Je sais exactement qui sont les coupables. C'est le mec bourré de Wall Street qui s’épanche poétiquement sur son amour des asiatiques parce qu’elles sont « dévouées ». C'est ce puceau de frat boy qui prétend ne pas trop aimer les noires parce qu’elles sont « trop ghetto » pour lui.  C’est l’abruti qui me traite de terroriste avant d’essayer de me choper. C’est ce type mal renseigné qui voit en chaque personne qu’il rencontre la caricature d’un truc qu’il a entendu à la télé ou d’une anecdote de son pote qui est parti bosser au Maroc, en Tanzanie ou en Asie du sud-est. C'est à cause de ces gens que la sexualisation ethnique et le racisme fusionnent pour former une nouvelle couleur révoltante.

Si vous essayez de me draguer, évitez de me dire que je ressemble à Paula Abdul, à M.I.A. ou à n’importe quelle autre personne qui « fait arabe ». Je m'appelle Rula Al-Nasrawi et je viens d'une famille dont la première génération est irakienne. Ma famille a passé des années à fuir le terrorisme pour que ses enfants puissent vivre convenablement. Si la seule chose que vous ayez à dire sur une culture aussi riche, c’est qu’elle est « exotique » et que « les choses doivent être difficiles dans leur pays », c’est que vous êtes le dernier des idiots.
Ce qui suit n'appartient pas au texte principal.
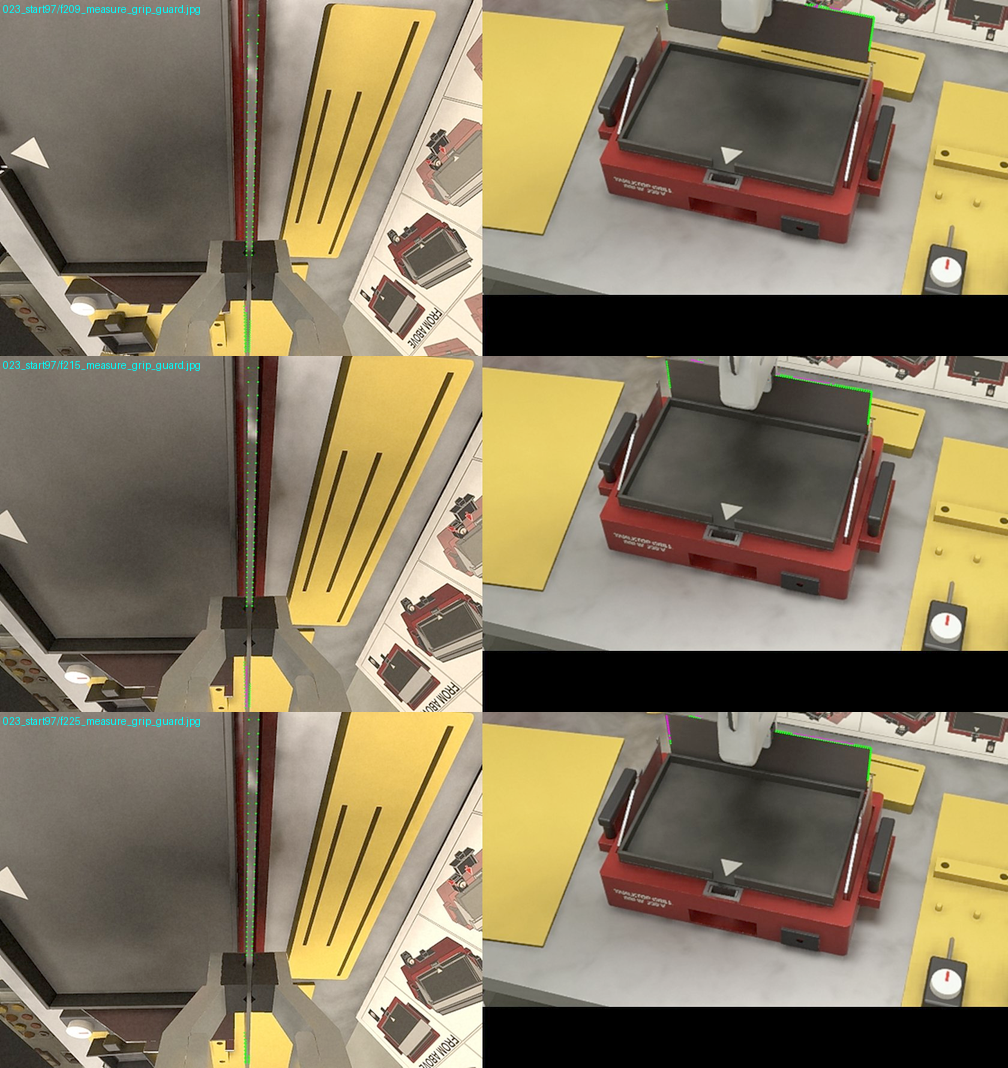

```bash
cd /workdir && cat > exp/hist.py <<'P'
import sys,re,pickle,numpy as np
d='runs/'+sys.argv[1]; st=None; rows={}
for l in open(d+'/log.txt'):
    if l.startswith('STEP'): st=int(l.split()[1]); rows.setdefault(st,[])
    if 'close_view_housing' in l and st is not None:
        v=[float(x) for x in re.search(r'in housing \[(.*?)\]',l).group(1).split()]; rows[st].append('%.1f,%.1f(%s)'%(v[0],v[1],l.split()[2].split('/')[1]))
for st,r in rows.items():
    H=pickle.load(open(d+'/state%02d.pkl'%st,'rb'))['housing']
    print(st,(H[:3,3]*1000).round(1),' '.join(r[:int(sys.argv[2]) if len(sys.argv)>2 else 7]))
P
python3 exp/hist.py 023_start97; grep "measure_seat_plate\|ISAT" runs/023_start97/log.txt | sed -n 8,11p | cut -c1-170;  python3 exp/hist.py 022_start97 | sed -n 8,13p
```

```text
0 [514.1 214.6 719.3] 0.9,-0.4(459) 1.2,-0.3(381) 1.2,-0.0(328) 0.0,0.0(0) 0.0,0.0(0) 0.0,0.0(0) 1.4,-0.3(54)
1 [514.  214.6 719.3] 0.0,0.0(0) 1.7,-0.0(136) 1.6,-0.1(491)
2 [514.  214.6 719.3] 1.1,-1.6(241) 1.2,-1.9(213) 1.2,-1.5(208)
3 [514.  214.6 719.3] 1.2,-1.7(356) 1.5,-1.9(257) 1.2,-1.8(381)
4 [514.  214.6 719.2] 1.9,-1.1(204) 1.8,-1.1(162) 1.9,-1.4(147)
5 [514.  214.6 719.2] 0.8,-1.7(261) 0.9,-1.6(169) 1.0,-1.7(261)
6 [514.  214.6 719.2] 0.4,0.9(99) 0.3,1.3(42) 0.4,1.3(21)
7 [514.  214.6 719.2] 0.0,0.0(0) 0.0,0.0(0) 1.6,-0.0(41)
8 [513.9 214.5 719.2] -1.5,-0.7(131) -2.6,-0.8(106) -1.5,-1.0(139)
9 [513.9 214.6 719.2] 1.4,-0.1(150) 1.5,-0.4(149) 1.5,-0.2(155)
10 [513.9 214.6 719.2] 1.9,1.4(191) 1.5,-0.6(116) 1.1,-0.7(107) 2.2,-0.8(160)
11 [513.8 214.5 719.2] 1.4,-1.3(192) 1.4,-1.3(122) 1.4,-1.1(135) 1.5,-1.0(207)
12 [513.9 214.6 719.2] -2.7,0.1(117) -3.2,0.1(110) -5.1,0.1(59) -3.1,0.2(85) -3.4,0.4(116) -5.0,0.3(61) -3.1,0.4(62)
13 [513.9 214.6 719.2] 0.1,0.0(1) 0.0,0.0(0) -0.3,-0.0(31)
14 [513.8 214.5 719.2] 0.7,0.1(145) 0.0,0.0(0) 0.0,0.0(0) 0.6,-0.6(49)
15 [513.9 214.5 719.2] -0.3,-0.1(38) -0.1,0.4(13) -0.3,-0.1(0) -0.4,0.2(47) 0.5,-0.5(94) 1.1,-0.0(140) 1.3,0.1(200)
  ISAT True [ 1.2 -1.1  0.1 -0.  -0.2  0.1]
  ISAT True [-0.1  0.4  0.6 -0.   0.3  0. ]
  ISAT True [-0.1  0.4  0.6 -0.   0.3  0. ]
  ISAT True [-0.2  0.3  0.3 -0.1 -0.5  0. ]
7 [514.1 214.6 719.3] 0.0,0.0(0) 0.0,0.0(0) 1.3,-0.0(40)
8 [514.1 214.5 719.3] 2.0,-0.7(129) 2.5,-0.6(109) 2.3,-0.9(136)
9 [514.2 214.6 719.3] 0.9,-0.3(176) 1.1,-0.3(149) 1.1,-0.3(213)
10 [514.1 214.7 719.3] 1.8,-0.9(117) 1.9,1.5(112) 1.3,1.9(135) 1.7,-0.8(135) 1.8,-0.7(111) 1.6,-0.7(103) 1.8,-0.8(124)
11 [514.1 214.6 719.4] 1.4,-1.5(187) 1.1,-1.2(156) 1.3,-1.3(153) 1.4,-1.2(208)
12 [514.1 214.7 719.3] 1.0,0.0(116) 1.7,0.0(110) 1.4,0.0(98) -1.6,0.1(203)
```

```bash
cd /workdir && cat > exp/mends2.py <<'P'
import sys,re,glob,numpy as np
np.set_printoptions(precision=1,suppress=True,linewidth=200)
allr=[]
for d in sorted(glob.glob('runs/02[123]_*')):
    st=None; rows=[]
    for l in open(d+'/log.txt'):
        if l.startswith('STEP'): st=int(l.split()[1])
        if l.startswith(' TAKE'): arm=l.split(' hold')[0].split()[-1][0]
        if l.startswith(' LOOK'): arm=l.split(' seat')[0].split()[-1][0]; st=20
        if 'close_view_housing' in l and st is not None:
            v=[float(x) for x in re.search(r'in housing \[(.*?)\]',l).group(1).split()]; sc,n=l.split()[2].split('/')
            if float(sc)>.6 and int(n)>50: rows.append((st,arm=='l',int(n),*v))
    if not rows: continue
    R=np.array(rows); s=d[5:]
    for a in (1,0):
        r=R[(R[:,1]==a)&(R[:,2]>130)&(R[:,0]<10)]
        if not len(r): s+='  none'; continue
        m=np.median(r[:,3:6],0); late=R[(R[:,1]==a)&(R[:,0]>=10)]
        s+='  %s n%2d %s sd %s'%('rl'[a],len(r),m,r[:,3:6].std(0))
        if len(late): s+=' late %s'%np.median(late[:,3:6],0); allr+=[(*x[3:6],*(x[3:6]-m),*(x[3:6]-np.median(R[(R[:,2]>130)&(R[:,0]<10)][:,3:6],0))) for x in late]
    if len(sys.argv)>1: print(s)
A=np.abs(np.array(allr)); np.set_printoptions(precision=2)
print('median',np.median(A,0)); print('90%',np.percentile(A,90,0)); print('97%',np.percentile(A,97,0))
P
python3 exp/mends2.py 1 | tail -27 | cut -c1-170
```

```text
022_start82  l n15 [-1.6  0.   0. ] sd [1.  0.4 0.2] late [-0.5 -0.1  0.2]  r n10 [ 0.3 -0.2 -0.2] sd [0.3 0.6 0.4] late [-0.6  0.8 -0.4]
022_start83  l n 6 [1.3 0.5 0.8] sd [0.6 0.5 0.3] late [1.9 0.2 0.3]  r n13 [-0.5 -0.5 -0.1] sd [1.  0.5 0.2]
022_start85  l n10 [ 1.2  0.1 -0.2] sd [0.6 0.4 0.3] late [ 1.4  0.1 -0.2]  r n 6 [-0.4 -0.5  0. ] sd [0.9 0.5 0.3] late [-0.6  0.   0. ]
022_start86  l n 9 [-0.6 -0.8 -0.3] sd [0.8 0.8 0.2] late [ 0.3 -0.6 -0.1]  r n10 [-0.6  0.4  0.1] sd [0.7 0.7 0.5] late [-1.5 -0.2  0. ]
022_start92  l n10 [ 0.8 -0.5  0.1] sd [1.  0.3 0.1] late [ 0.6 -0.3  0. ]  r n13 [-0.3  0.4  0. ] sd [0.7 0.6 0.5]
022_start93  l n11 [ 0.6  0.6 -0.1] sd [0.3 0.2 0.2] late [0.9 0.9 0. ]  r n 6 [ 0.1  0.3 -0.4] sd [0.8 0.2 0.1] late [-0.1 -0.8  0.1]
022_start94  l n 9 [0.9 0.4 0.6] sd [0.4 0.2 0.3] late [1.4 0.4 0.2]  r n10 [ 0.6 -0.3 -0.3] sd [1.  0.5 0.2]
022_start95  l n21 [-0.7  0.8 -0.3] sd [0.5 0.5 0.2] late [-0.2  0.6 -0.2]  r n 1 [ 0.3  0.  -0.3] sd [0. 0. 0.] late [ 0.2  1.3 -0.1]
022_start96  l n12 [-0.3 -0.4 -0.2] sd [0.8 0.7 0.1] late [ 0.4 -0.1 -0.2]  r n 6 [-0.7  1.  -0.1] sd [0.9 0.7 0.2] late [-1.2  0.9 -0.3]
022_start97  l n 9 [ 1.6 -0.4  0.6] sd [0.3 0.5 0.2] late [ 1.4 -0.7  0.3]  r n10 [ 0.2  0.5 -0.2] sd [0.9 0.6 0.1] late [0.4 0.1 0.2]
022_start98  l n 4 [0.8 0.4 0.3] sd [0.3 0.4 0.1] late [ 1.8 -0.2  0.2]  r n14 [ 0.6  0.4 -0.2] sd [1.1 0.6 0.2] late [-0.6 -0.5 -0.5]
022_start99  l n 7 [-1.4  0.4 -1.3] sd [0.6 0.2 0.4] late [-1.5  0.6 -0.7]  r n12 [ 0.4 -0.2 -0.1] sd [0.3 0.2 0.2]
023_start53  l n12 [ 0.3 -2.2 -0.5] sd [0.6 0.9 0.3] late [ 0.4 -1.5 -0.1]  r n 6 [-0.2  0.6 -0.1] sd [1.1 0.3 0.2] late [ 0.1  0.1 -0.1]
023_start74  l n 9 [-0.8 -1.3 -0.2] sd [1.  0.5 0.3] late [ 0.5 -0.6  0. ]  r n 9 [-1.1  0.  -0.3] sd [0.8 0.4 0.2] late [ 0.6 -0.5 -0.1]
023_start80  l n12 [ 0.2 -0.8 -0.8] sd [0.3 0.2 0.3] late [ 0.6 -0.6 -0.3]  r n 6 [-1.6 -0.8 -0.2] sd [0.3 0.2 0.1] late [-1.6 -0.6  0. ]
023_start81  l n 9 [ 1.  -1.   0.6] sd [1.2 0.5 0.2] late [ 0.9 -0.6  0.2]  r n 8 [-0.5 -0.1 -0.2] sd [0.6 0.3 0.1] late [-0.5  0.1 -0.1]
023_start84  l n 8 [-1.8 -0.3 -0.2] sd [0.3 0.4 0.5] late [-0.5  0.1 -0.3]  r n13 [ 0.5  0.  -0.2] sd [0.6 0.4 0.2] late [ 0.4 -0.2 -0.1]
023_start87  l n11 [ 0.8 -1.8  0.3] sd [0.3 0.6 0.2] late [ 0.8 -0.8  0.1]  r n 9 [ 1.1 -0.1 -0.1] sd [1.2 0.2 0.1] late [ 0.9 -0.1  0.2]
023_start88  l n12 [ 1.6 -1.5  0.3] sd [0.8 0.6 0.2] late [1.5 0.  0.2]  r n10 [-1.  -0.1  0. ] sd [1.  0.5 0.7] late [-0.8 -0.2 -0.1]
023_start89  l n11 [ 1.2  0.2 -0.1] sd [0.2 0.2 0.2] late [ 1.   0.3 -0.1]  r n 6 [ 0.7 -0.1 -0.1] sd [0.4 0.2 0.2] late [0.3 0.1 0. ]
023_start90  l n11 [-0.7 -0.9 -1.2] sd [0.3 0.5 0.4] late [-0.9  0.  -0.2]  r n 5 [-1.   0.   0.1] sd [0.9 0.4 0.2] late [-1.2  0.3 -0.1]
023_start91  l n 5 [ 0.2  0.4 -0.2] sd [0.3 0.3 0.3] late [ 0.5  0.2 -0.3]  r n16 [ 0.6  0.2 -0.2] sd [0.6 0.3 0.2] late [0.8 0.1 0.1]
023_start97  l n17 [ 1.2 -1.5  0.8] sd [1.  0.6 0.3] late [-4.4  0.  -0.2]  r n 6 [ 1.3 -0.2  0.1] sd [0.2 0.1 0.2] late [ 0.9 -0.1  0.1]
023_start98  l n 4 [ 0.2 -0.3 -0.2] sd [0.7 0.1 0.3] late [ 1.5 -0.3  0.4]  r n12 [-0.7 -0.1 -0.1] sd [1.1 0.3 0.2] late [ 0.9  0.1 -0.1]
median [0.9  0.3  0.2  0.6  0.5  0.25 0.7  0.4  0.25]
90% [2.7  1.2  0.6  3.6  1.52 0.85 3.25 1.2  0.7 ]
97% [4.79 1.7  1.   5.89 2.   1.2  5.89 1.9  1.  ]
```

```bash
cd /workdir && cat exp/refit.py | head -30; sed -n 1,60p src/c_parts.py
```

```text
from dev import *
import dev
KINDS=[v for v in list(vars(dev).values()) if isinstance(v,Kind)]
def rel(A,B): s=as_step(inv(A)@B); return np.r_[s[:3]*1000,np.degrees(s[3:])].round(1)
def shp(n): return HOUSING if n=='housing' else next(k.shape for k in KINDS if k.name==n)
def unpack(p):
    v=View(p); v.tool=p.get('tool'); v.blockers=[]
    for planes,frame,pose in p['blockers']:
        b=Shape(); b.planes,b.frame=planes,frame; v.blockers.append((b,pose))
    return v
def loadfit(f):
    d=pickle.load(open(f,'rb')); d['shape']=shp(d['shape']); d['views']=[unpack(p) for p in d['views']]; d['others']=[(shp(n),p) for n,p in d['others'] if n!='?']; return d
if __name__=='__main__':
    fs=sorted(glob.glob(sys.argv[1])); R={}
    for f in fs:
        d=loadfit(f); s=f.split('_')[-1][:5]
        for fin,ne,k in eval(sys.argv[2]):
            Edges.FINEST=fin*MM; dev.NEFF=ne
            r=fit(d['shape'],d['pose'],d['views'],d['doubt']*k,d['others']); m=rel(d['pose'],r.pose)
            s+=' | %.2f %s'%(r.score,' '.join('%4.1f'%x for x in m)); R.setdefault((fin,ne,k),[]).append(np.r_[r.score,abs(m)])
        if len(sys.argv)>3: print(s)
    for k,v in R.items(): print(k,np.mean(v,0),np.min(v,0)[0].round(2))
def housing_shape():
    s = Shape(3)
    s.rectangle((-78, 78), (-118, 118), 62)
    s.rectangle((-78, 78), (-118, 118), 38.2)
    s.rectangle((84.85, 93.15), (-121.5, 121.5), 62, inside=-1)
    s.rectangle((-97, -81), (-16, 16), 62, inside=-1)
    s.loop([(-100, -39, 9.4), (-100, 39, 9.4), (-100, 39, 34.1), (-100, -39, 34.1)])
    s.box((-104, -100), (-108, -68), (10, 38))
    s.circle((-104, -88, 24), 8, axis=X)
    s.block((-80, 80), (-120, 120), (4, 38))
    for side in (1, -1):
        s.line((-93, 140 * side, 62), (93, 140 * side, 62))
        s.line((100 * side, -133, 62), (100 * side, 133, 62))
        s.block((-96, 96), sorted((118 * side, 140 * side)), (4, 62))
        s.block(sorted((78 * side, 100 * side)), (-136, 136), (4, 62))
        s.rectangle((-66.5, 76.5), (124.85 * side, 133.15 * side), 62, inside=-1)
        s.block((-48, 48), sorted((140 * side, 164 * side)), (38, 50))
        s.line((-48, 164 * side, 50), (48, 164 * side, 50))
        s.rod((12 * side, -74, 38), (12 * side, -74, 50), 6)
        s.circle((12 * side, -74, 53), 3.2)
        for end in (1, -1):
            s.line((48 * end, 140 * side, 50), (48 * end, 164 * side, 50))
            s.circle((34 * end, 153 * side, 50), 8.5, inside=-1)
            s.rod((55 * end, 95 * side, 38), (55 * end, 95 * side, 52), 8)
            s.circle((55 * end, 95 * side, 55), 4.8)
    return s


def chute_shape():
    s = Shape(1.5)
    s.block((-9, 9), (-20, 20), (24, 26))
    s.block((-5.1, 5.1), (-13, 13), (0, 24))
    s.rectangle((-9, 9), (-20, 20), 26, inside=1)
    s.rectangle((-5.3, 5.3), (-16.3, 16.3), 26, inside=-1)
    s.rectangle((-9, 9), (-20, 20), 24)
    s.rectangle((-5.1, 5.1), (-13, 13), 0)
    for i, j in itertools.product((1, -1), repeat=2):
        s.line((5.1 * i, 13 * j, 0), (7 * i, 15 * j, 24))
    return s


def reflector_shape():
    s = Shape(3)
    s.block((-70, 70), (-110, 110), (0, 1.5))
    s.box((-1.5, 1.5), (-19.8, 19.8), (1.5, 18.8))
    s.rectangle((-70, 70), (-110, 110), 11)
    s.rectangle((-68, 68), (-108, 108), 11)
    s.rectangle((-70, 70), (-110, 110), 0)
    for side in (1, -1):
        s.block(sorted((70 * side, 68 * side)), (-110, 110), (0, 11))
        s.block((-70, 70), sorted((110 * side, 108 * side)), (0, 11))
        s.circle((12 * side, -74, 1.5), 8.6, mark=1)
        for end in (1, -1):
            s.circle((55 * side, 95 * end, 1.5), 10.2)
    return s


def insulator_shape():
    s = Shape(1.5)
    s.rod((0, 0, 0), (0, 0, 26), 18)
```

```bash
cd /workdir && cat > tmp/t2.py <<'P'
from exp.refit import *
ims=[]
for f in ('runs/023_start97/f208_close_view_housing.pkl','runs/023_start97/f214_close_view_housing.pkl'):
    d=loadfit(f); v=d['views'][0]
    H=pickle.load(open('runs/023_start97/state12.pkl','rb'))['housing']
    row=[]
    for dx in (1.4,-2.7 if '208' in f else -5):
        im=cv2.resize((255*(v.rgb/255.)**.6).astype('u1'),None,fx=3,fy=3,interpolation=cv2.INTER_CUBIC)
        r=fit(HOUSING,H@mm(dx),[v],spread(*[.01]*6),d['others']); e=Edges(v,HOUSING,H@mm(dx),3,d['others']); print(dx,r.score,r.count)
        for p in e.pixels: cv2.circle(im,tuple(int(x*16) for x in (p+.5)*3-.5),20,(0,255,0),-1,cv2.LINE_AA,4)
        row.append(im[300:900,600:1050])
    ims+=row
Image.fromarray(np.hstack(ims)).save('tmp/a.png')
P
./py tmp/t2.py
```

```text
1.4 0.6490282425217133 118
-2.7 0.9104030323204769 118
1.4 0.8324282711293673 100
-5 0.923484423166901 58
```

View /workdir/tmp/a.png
Au-delà de mes apparences, je suis pleine de surprises. Mais vous ne les découvrirez jamais si vous passez votre temps à me regarder, à la recherche de votre prochaine punchline pour m’aborder. Et c'est un postulat derrière lequel chaque femme de ce monde, indépendamment de sa race ou de sa classe, devrait me suivre.